I’d like to tell you the worst is over for stocks, but I’d simply be giving you my best guess. If virus statistics look like a global horror movie, then it will give rise to global market madness and mayhem.

I’m trained to guess/forecast economies and financial markets, but Pandemics 101 was never offered in any courses I studied and taught at the University of New South Wales.

But as a market and economic historian, I’d say we’ll rise today. But I suspect the people who make money out of selling and then buying when others are fearful will be ready to pounce and sell again to cash-in on the uncertainty, which increased over the weekend.

Yep, when you ramp up self-isolation, social distancing, ban gatherings over 500 and virtually send a nation home for two weeks or maybe more, you hurt the economy, company profits and income-earning. And share prices have to come under pressure again.

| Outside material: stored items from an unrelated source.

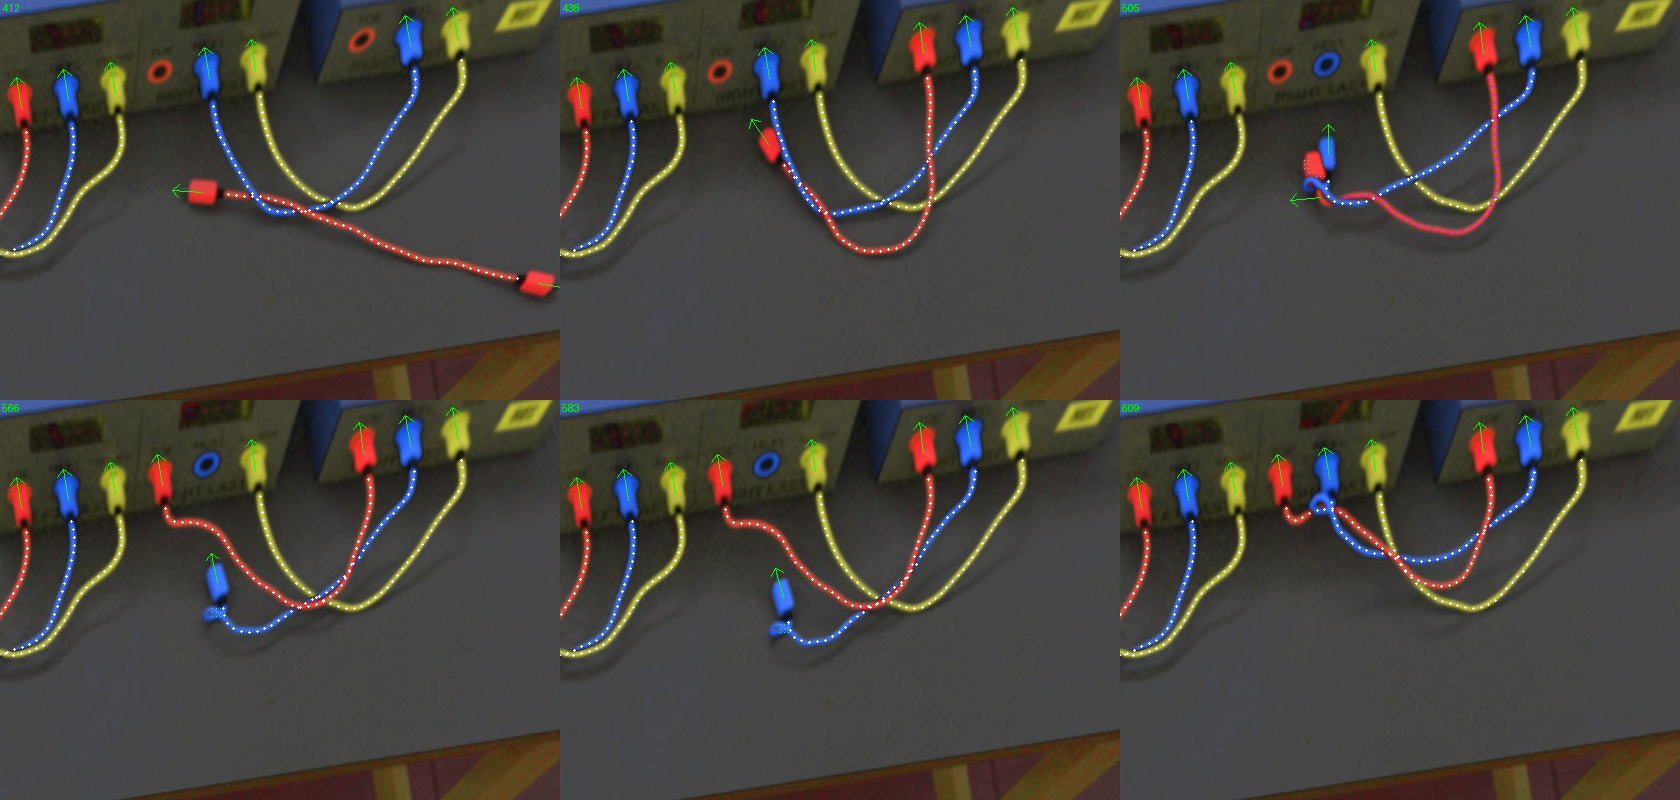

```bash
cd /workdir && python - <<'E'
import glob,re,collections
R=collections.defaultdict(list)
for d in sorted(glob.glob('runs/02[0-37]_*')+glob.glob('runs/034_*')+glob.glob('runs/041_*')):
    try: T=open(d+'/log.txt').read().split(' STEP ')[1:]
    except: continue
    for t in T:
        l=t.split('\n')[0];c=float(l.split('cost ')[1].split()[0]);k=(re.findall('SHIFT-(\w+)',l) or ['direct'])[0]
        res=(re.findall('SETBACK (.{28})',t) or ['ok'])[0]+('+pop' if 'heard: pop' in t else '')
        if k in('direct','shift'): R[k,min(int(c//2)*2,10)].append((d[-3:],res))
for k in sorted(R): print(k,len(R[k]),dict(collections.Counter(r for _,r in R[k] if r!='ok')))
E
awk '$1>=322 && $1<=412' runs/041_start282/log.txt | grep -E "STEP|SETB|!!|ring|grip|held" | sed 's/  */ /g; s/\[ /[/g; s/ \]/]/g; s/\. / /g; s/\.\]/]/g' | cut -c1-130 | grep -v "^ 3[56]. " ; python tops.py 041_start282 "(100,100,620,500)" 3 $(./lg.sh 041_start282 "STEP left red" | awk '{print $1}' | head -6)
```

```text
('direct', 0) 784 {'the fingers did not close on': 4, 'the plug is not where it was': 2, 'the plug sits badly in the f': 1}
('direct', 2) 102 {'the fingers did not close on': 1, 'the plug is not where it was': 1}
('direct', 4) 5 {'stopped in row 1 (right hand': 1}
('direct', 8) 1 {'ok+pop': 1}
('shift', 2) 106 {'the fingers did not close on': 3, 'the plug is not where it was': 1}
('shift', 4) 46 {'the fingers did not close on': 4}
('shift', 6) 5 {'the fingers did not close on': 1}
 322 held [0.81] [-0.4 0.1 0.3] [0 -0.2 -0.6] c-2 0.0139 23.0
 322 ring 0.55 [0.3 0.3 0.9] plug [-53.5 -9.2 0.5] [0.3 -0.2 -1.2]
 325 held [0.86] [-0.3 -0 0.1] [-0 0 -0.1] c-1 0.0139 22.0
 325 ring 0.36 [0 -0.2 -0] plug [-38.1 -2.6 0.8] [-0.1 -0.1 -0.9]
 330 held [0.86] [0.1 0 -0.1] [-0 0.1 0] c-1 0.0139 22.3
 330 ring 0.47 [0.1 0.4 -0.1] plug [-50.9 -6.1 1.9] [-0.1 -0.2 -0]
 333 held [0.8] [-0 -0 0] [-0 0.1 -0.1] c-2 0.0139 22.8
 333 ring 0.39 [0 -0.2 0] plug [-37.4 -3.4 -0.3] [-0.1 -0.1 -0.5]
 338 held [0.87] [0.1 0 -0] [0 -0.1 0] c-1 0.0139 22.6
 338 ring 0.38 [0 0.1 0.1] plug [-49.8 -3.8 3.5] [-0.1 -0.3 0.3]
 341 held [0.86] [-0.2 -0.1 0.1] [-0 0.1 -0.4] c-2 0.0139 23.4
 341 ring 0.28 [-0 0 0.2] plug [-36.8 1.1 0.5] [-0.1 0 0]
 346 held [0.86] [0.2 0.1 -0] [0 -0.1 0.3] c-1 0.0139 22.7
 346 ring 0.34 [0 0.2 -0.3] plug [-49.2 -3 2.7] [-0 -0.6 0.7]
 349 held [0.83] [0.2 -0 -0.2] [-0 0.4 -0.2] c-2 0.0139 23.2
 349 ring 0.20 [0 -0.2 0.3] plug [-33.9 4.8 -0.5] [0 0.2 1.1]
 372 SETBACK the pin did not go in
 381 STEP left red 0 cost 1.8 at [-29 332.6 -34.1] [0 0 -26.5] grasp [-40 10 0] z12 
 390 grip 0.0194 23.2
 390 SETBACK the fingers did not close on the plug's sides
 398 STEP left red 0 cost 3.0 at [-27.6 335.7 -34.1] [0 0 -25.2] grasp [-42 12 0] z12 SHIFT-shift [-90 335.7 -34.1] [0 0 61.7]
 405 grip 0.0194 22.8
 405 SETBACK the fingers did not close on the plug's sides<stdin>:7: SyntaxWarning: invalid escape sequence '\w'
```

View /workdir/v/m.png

The question is whether the $17.6 billion stimulus package will be enough to offset all these Government-imposed changes?

In the GFC, the Rudd Government threw $10.6 billion at the recession threat in October 2008 and then brought out the bazooka in February 2009, pumping a huge $42 billion into the economy. Unlike any other Western economy, we avoided a recession and our unemployment rate didn’t top 6%! Now that was a HUGE positive result and our stock market reacted in this way:

Source: au.finance.yahoo.com

The big drop on the left of this chart is the GFC stock market crash. And the big spike to the right of it followed the $42 billion package and the US rescue policies that gave Wall Street positivity.

We are still in the fear zone for stocks, and sell offs are likely as surprise negative revelations come along. If the virus stats get better quicker than expected because of these global policies of ‘closing stuff down’ work, then stocks could beat gravity. But until then we need to be cautious.

The Wall Street bounce was a great sign, but I suspect we have a few more market challenges ahead. No one is an expert on how this pandemic will affect stocks but I’m hoping for big stimulus packages as a form of insurance against a very bad recession. Watch this space!